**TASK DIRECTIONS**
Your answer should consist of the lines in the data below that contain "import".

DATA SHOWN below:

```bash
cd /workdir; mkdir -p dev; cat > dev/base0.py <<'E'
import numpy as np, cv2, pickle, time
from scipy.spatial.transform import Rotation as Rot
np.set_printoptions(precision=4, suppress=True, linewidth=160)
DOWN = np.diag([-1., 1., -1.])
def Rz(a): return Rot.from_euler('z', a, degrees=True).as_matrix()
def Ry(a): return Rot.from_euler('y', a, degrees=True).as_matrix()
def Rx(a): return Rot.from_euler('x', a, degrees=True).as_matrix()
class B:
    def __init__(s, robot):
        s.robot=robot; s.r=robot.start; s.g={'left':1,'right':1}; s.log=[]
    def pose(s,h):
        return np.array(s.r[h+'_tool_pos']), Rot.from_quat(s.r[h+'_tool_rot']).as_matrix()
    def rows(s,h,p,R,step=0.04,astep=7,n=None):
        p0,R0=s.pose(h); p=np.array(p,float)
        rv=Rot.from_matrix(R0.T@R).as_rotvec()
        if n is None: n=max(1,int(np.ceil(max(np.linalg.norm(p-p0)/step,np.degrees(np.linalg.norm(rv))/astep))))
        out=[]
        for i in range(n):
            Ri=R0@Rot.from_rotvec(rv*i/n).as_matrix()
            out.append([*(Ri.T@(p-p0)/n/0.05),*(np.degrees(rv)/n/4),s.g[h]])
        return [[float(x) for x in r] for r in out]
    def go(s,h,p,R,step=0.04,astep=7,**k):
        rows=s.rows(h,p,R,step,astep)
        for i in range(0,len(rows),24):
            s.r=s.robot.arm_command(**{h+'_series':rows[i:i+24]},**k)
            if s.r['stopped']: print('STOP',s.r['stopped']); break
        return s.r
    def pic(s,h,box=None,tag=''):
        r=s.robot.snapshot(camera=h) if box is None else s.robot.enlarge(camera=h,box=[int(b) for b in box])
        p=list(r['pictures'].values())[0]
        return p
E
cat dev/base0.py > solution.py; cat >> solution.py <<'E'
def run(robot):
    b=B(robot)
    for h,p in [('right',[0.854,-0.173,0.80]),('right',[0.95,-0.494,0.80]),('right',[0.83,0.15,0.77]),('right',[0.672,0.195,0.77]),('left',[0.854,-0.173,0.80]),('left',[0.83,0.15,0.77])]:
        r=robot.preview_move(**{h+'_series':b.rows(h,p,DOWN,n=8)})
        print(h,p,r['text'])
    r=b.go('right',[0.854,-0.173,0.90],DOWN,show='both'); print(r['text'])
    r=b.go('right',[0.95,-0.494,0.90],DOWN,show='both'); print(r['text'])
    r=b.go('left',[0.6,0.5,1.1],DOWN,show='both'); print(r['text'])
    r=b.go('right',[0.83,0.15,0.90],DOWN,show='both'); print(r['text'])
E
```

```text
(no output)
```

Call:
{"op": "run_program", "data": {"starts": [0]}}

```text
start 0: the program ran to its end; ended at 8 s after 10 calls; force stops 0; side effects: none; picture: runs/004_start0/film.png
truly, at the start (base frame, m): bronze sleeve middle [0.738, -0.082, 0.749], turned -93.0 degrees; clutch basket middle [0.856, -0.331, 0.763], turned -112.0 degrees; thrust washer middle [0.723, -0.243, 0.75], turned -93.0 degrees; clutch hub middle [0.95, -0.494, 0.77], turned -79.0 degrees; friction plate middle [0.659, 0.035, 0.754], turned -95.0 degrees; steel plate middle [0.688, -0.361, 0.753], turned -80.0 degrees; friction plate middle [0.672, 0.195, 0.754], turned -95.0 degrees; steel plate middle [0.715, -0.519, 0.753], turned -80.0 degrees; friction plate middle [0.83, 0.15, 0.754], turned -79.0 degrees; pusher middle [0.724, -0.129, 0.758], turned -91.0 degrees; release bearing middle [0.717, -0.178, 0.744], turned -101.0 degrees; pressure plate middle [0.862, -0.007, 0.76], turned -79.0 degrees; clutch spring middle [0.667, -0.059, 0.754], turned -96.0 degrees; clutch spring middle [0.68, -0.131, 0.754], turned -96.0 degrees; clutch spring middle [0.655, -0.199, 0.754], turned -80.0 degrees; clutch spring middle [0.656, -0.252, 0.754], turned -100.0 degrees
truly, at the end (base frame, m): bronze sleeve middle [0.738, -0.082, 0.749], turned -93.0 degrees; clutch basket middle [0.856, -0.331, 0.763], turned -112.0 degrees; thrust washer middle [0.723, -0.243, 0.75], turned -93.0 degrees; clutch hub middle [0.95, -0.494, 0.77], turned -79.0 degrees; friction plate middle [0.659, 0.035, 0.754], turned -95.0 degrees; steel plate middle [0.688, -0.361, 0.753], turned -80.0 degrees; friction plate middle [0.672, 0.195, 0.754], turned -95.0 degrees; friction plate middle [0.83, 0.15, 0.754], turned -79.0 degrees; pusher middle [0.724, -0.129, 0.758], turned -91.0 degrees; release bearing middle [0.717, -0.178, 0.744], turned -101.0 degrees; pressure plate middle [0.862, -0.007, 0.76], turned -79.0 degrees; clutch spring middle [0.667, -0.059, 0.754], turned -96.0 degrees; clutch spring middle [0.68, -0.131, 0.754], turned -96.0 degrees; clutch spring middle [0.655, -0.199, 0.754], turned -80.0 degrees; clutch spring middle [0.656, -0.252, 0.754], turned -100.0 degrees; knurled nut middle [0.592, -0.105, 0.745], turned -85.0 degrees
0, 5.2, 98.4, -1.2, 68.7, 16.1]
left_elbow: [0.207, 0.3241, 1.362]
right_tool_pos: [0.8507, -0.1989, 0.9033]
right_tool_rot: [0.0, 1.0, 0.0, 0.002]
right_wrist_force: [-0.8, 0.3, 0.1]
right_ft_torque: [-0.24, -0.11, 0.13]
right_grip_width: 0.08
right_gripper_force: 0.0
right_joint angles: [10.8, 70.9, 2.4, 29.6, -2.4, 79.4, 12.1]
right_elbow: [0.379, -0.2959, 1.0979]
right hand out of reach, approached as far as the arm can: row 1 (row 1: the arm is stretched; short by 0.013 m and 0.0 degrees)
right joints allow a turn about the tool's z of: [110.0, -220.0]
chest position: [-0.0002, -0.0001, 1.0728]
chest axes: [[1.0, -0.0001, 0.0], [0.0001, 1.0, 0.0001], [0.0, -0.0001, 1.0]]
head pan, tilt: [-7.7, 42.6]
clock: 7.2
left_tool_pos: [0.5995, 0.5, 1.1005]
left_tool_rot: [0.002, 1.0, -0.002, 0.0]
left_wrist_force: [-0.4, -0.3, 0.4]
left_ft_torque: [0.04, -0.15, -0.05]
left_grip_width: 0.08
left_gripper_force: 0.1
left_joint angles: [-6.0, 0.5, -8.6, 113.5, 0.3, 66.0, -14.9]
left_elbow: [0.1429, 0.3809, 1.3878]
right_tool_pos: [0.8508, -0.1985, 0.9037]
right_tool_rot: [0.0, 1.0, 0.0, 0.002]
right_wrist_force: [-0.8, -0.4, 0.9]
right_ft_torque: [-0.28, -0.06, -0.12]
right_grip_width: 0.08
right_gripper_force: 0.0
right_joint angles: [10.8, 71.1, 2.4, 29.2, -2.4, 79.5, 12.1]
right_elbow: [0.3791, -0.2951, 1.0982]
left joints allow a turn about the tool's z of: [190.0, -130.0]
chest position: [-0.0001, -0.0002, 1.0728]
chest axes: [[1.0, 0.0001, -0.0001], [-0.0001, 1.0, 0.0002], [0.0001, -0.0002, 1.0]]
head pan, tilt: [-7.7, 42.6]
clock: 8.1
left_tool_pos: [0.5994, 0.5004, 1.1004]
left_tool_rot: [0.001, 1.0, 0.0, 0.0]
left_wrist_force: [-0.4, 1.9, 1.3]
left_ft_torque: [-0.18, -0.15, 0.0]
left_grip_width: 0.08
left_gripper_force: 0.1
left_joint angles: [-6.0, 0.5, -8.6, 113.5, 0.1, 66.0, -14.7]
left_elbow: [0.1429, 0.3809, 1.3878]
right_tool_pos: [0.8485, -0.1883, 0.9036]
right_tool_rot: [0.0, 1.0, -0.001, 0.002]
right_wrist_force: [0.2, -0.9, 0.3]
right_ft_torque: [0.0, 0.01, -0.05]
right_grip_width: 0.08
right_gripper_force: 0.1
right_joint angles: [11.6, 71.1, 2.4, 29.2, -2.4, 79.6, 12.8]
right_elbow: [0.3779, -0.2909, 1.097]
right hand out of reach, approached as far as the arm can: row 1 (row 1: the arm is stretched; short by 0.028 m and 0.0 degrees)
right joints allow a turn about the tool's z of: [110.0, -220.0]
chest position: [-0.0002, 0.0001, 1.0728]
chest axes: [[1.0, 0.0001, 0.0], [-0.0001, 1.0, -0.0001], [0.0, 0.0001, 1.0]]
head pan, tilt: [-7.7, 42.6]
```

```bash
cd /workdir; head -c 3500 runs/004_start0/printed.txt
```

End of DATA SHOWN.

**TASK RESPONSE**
import numpy as np, cv2, pickle, time
from scipy.spatial.transform import Rotation as Rot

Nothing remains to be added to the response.